In the Old Testament, Amraphel (Hebrew: אַמְרָפֶ֣ל’Amrāp̄el) was a king of Shinar (Sumer) in Genesis xiv.1 and 9, who invaded the west along with Chedorlaomer, king of Elam, and others, and defeated Sodom and the other Cities of the Plain in the Battle of the Vale of Siddim.

Beginning with E. Schrader (Cuneiform Inscriptions and the Old Testament, vol II (1888), pp 299ff) this king was usually associated with Hammurabi, who ruled Babylonia from 1792 BC until his death in 1750 BC. However, according to The Oxford Companion to the Bible, this view has been largely abandoned in recent years.

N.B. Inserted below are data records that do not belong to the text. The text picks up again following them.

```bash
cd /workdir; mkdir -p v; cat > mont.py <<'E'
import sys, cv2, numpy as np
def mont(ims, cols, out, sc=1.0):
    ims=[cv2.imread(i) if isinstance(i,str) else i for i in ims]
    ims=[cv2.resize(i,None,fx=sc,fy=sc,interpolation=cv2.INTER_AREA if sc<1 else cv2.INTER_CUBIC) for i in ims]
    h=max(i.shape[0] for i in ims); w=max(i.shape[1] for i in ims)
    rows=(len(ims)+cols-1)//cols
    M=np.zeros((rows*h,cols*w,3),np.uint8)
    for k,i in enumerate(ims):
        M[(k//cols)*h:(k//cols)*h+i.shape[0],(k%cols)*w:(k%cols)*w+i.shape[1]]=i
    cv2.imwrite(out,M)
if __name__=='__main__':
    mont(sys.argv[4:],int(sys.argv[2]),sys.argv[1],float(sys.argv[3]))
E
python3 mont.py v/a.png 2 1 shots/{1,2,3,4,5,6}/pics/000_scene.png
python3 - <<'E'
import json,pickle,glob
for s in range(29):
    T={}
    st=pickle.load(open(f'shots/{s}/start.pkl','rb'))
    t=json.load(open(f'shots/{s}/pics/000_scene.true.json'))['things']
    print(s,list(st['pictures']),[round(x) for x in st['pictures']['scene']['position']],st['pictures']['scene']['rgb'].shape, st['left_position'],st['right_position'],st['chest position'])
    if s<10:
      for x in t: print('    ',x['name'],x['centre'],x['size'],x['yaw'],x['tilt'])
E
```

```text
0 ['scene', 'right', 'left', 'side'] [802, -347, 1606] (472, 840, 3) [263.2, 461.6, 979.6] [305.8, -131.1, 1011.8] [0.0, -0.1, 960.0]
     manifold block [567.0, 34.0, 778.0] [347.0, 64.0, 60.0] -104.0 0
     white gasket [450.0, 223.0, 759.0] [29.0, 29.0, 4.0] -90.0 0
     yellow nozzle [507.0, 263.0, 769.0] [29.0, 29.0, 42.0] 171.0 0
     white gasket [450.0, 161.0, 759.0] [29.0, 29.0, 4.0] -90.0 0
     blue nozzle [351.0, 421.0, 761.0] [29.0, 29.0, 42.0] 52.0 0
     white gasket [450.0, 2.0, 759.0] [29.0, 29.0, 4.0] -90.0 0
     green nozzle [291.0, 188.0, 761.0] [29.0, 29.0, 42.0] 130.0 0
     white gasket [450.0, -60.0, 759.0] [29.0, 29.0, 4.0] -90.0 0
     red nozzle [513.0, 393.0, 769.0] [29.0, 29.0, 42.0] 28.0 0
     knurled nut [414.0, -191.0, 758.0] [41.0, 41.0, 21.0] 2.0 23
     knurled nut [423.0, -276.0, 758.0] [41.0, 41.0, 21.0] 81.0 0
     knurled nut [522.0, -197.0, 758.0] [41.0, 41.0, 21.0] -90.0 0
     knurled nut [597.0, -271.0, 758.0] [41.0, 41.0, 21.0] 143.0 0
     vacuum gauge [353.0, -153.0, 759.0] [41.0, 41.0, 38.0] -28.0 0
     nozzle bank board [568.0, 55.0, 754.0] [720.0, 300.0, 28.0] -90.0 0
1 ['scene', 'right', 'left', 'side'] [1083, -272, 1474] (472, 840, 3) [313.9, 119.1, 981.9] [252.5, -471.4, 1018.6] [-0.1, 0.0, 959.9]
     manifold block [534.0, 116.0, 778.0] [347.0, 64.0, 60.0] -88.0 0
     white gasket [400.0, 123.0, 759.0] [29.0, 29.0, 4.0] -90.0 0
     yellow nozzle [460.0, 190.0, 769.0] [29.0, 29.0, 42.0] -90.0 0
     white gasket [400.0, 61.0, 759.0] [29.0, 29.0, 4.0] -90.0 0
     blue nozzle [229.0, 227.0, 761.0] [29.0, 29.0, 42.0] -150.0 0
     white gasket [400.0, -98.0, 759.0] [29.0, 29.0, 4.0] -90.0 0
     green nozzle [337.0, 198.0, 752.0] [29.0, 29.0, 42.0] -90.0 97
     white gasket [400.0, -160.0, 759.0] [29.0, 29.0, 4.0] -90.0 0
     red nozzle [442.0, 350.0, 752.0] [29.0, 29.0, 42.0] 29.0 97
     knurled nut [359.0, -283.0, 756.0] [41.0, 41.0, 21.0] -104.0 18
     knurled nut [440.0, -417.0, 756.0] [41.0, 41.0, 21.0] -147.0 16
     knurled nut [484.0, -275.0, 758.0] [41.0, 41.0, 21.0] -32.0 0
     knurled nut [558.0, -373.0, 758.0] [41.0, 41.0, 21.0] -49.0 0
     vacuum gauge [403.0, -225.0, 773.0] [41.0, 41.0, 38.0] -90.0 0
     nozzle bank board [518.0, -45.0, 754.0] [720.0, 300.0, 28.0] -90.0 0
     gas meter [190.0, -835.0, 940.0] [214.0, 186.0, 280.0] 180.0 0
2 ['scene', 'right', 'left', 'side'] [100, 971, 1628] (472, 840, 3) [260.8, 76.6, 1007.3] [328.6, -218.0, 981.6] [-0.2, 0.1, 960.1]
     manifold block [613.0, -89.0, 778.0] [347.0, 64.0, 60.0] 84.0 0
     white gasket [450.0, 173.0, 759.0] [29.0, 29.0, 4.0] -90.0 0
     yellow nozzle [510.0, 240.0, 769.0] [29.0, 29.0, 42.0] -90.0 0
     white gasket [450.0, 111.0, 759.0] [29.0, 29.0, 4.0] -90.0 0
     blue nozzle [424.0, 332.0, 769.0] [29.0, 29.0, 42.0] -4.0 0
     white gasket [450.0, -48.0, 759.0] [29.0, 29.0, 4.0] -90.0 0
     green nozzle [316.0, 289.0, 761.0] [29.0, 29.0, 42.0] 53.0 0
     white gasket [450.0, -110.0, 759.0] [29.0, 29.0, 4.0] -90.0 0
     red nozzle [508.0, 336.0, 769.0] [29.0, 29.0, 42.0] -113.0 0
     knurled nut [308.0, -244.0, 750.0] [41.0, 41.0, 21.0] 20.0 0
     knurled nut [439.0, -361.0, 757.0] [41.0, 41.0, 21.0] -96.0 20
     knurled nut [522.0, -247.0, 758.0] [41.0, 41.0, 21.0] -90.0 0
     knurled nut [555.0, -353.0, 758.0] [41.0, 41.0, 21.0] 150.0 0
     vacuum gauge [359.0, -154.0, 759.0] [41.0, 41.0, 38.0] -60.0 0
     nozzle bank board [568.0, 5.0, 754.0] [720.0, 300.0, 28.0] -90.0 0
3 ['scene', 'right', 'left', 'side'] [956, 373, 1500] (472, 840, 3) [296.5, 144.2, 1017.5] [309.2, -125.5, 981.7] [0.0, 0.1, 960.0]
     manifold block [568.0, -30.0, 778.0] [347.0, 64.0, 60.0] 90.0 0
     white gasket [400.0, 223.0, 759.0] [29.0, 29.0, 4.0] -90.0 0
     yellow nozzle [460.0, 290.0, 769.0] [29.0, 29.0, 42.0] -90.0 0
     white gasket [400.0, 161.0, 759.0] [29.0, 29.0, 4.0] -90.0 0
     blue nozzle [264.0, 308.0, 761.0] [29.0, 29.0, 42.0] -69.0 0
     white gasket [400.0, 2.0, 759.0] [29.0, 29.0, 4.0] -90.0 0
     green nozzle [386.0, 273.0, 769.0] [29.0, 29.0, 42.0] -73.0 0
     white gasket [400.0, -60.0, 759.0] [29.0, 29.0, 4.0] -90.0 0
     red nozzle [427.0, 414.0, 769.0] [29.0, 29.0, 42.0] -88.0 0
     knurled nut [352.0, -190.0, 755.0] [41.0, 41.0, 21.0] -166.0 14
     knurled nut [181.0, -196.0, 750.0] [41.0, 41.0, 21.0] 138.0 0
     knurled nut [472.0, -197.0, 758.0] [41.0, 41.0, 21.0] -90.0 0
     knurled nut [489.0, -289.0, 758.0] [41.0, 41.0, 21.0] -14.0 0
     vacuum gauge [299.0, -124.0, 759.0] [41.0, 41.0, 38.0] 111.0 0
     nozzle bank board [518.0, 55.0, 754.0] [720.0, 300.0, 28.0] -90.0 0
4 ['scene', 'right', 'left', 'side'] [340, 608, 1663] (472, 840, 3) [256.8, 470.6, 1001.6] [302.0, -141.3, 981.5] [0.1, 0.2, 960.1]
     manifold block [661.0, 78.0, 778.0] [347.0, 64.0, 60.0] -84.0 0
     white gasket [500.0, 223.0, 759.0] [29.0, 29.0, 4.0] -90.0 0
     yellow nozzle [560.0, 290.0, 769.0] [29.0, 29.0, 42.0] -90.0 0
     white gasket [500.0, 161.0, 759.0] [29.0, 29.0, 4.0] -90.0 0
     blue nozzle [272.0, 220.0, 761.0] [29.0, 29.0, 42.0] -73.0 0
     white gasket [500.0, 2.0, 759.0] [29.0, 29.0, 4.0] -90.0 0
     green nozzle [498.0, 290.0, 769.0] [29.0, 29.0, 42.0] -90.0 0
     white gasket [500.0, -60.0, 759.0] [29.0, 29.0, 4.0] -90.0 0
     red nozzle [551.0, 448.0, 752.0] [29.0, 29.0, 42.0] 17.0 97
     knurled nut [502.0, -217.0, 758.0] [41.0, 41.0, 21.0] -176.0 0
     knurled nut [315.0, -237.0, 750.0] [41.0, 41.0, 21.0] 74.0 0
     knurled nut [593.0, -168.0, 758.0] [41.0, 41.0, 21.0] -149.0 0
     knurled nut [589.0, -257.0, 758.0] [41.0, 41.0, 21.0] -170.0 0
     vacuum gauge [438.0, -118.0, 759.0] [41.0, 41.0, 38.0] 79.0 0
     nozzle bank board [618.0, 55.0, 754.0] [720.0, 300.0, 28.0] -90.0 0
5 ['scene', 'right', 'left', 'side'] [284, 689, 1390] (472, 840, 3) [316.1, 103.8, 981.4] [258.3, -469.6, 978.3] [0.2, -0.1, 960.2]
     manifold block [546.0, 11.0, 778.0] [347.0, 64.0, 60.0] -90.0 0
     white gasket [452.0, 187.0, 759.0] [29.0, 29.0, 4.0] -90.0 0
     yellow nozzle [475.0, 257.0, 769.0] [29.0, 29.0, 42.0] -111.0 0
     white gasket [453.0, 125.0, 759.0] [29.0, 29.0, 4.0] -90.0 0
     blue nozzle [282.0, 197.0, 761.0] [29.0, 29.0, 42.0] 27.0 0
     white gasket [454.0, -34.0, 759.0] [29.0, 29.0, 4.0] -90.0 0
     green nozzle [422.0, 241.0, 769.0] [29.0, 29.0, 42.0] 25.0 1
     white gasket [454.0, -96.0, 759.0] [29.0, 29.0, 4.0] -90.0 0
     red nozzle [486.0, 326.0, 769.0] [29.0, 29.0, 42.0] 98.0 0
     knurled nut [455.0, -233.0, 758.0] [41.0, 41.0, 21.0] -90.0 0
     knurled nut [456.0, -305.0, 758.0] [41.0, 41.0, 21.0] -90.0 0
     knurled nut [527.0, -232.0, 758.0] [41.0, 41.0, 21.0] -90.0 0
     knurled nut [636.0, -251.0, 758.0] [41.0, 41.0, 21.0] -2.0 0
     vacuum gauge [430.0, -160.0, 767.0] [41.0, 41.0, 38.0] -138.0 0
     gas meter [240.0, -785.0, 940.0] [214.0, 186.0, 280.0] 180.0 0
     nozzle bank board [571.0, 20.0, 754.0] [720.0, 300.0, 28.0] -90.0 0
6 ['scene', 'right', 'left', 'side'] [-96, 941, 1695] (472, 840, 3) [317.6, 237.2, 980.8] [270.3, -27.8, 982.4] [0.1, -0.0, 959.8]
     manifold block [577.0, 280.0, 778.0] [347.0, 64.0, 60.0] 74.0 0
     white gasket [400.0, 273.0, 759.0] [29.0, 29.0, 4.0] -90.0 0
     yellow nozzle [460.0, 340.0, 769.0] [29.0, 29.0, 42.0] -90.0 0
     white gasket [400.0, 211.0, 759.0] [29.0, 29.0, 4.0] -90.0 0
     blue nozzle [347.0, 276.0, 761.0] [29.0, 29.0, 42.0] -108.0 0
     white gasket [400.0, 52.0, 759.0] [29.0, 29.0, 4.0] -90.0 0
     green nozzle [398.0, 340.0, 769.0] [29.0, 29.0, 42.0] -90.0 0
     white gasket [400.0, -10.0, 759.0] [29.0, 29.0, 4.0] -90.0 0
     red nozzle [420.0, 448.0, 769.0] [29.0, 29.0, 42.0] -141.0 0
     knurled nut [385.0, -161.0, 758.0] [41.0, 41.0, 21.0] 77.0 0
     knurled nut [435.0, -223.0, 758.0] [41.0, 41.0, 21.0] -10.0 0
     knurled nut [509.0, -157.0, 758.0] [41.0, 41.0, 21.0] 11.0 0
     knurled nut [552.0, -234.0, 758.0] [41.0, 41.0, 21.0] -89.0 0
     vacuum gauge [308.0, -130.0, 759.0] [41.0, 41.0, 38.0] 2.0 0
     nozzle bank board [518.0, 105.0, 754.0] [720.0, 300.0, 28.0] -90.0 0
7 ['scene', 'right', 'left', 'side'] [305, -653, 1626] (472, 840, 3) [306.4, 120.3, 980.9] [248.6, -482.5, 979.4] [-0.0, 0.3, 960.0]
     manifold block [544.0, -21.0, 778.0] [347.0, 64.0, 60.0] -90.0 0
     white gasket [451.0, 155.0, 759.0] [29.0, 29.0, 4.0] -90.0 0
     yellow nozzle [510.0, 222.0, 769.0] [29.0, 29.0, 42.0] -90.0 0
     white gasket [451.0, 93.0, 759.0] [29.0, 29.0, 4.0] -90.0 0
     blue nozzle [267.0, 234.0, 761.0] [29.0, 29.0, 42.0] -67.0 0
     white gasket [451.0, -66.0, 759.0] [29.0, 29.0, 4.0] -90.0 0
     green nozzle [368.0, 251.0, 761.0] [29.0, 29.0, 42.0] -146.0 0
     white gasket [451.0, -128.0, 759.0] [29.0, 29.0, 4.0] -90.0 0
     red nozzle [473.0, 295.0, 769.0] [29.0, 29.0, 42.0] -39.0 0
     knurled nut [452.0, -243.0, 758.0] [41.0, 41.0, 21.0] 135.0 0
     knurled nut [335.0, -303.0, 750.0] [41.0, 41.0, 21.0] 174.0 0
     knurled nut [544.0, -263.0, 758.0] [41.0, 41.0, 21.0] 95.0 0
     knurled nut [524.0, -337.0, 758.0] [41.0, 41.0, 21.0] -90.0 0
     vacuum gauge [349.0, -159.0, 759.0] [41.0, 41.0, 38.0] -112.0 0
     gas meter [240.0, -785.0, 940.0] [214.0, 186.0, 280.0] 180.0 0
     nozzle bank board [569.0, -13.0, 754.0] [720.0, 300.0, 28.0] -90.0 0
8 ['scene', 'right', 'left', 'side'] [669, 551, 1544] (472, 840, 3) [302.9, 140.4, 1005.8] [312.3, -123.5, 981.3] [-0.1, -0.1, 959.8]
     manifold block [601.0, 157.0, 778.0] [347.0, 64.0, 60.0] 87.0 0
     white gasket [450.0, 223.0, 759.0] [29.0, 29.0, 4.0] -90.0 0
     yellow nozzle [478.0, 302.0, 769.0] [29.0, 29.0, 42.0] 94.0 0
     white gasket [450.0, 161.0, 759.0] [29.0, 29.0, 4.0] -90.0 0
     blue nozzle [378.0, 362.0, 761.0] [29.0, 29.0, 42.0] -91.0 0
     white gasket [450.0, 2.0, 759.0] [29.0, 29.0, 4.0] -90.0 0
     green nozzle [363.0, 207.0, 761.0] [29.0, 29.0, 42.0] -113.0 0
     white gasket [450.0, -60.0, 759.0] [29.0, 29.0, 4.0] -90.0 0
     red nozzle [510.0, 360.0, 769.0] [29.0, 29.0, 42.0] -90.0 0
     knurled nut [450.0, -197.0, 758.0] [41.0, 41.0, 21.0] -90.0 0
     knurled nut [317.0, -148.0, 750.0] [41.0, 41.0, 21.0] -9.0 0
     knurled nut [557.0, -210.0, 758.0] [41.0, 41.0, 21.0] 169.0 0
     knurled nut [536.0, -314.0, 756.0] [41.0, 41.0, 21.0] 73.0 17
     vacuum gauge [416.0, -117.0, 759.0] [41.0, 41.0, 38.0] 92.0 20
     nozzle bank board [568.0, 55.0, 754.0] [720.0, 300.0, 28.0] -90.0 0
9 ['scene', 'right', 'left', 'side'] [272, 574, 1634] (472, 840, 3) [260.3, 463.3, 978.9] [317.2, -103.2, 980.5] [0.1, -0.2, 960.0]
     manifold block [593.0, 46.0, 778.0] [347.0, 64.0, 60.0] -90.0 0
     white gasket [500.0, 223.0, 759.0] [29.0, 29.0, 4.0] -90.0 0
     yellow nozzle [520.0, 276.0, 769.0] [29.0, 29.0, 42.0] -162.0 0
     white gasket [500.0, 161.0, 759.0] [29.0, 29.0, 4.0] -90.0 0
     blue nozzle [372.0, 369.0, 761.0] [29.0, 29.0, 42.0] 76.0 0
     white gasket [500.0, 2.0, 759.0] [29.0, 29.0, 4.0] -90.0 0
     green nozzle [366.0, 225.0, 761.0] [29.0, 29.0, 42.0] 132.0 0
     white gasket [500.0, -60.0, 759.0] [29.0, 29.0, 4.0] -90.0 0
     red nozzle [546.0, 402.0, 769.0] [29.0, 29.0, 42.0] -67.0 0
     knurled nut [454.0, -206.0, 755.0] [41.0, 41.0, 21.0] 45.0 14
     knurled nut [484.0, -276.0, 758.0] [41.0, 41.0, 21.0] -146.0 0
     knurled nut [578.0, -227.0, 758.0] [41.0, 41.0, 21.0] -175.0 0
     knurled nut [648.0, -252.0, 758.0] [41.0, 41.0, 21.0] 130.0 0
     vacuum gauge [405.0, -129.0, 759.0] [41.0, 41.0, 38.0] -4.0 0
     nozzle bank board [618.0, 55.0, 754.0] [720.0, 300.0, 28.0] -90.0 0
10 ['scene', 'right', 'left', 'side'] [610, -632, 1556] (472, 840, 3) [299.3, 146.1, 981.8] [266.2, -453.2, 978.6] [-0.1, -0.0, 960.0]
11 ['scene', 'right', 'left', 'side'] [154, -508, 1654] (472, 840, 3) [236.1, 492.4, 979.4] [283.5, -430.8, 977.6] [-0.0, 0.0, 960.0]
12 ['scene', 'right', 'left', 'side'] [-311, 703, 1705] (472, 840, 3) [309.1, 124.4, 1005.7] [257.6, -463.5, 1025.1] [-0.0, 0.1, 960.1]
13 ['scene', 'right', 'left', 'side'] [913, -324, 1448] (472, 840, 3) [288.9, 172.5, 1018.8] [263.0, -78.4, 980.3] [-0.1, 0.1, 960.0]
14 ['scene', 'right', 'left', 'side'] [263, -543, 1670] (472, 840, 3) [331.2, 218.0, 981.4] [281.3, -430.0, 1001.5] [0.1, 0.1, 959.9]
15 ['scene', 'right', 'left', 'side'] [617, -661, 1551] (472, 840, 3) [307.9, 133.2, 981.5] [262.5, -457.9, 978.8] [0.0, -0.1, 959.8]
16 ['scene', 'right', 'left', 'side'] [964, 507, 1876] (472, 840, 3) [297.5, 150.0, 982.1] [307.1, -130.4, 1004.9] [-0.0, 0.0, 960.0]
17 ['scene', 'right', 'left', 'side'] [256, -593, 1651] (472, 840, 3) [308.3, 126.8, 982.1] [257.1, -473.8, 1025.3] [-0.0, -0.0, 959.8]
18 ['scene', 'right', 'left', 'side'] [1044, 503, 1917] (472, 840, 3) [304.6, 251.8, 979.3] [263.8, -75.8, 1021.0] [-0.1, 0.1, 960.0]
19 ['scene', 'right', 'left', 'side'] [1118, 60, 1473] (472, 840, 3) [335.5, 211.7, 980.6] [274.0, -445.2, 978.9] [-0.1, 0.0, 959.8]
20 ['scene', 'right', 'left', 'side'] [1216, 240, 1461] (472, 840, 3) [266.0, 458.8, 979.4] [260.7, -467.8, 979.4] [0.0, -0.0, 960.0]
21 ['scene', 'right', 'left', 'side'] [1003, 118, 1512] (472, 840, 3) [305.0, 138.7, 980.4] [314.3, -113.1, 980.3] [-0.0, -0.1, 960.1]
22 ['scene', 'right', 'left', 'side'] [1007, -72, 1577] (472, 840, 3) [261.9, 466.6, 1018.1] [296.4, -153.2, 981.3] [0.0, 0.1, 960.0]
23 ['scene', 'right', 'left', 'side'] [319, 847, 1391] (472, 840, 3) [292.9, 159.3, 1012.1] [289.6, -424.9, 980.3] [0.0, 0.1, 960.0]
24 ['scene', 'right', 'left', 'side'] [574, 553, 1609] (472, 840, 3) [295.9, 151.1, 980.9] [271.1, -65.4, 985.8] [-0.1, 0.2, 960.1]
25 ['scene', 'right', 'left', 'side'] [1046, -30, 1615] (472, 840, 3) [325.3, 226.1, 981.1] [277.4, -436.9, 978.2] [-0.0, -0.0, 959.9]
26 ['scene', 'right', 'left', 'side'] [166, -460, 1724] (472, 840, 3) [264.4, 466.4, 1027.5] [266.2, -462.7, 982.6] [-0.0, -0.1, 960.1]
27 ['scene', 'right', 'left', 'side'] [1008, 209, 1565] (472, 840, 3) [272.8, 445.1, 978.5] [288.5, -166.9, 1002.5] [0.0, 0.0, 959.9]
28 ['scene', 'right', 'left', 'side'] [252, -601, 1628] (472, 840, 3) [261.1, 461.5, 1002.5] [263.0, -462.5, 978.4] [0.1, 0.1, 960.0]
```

In Hammurabi's time, the entire former region of Sumer had come to be named Babylonia after the city of Babylon. However, the account of Abraham in Genesis takes place at a time when Amraphel is identified as a king of Shinar, not "Babylonia" — although Babel had previously (ch. 10-11) been mentioned as one of the locations within Shinar.

In past centuries, it was fashionable to identify Amraphel with Aralius, one of the names on the later Babylonian king-lists, attributed first to Ctesias. According to John Van Seters in Abraham in History and Tradition, the existence of Amraphel is unconfirmed by any sources outside the Bible.

Rabbinic sources such as Midrash Tanhuma Lekh Lekhah 6, Targum Yonatan to Ex. 14:1, and Eruvin 53a[1] and identify Amraphel with Nimrod. This is also asserted in the 11th Chapter of the Sefer haYashar (Book of Jasher), attested from the early 17th century:

"And Nimrod dwelt in Babel, and he there renewed his reign over the rest of his subjects, and he reigned securely, and the subjects and princes of Nimrod called his name Amraphel, saying that at the tower his princes and men fell through his means. - Book of the Upright (Jasher) 11

Genesis Rabbah 42 says Amraphel was called by three names: Cush, after his father's name (Gen. 10:8), Nimrod, because he established rebellion (mrd) in the world, and Amraphel, as he declared (amar) "I will cast down" (apilah).